This person has painful feet, which only get worse. They have three ways to reduce their aching feet.
They could get a new pair of shoes, uncomfortable until broken in, but with a good fit afterwards. Or they can hop on one foot, leaving only one foot in pain. Or they can jump off a cliff and have no pain until they land, whenever that will happen.
The name of this person is America. And the painful problem arises, not from shoes, but from the U.S. government always spending more money than it takes in. Its hurtful budget habit is a symptom of a national illness that has infected the entire political system. America’s government could get new shoes any day, but it doesn’t, because its paralyzed.
The annual deficit is about six percent of the entire value of the national economy. Deficits in annual spending accumulate into the national debt that now equals the production of the entire economy. Obviously, this cannot go on endlessly.
The new pair of shoes would take the form of a balanced budget, financed by debt to pay for long-term purchases and taxes, including increases when necessary, to pay for current operations. Increasing taxes might be uncomfortable for a while, but it would reduce the pain before the debt kills the economy or cripples future generations.
Hopping on one foot happens when the government relies only on debt, while trying to cut spending and hoping to cut taxes. But hoping and hopping get harder as the costs of new promises mount. America gets a bit wobbly on its feet.
Or America can neither cut costs nor raise taxes. It simply jumps off the cliff, spending and borrowing with its eyes closed, not thinking about the hard landing.
The budget bill passed just in time to avoid a government shutdown is a clear case of jumping off the cliff. It kept the government running by extending an earlier budget, some of it wasteful and poorly aligned with current needs. Seemingly do-good items like emergency aid and farm funding were tacked on.
By preventing a government shutdown, the bill has been celebrated as a bipartisan legislative success. It passed mainly because neither party wanted the blame for closing the government. In reality, it is a policy failure, because the two sides could not reach any agreement on a normal budget, the most basic function of Congress.
The entire process revealed that most in Congress did not get the message of the election. People don’t respect Congress, because it ignores their concerns in favor of playing its usual political games. More House Democrats than Republicans were needed to support the GOP Speaker’s budget deal, revealing how badly Washington is working.
The original bill and the final version were Christmas trees, decorated with goodies for both parties. Instead of understanding that voters prefer a practical government over one that uses debt without discipline, Congress continues to believe that the best solution is to throw money at any problem. No wonder it’s not popular.
In effect, many voters have decided that the federal government has moved on from New Deal-style government to at least a partial return to more traditional American conservatism. The business-as-usual of the past nine decades should be updated. But its handling of the budget bill shows that Congress won’t change.
The Democrats, as busy as the Republicans in adding tinsel to the tree, missed a great opportunity. They could have promptly agreed with President-elect Trump (and Elon Musk, apparently his prime minister) on a bare extension of spending with no add-ons. Where would that have left the House GOP? Any added spending would have been passed in a new bill.
Instead, the Democrats blocked Trump’s demand to raise the debt limit, believing a higher cap would permit him to extend and even increase current tax cuts. They wanted the GOP to accept full responsibility for piling on more debt. The debt cap was not in the final bill.
In reality, many Democrats, Trump and some Republicans agree that the debt ceiling is nothing more than an attention-grabbing tool to be used in budget negotiations. Only hardline Republicans seem willing to push the U.S. into default, if that’s what it takes to reduce spending.
The debt ceiling could be a clear violation of the Fourteenth Amendment requiring the federal government to make good on the borrowing arising from its spending commitments. This would have been the moment to kill this troublesome financial gimmick.

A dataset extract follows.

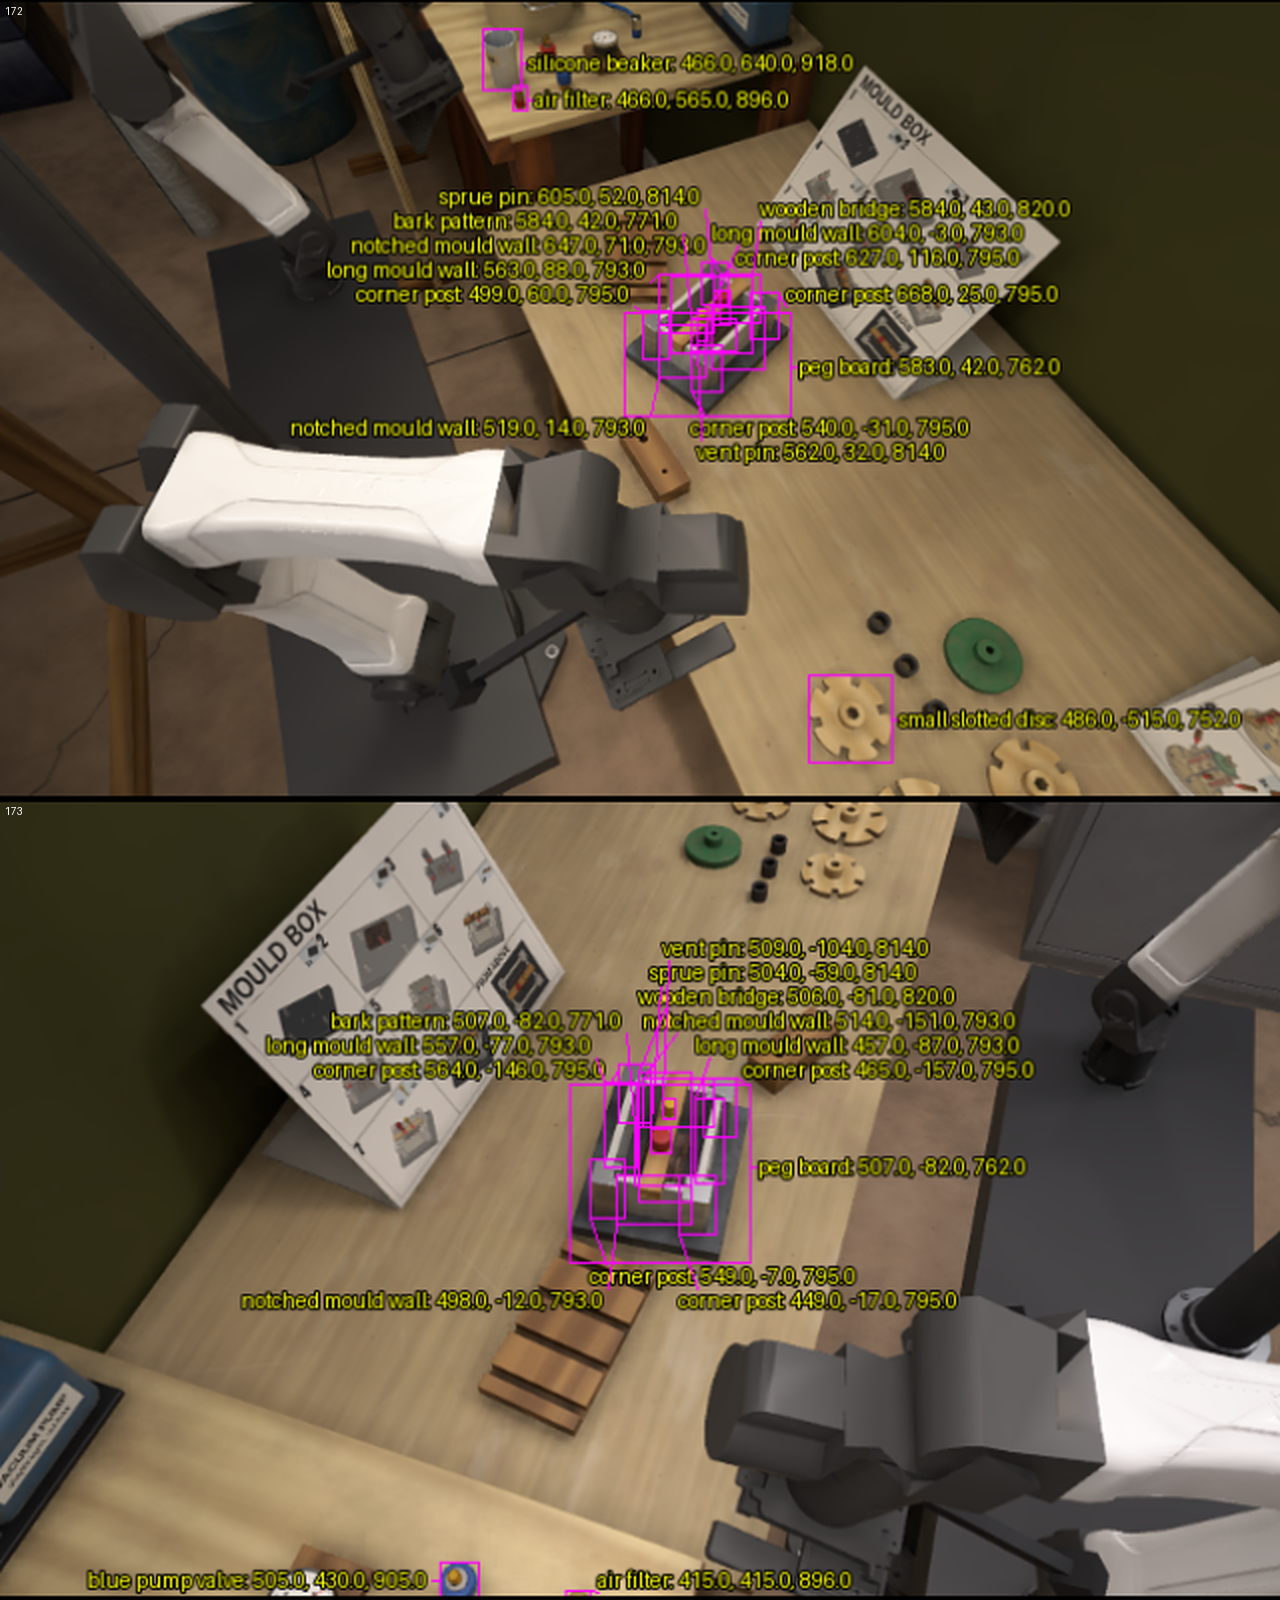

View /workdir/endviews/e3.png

Trump’s grandstanding and hostile behavior, the unrealistic Democratic hopes of restoring the old ways and the mindless Republican warfare against compromise come at a price. They lead Washington to ignore popular demands for a well-functioning government that produces practical results.
The federal budget fiasco just proved that.
Gordon L. Weil formerly wrote for the Washington Post and other newspapers, served on the U.S. Senate and EU staffs, headed Maine state agencies and was a Harpswell selectman.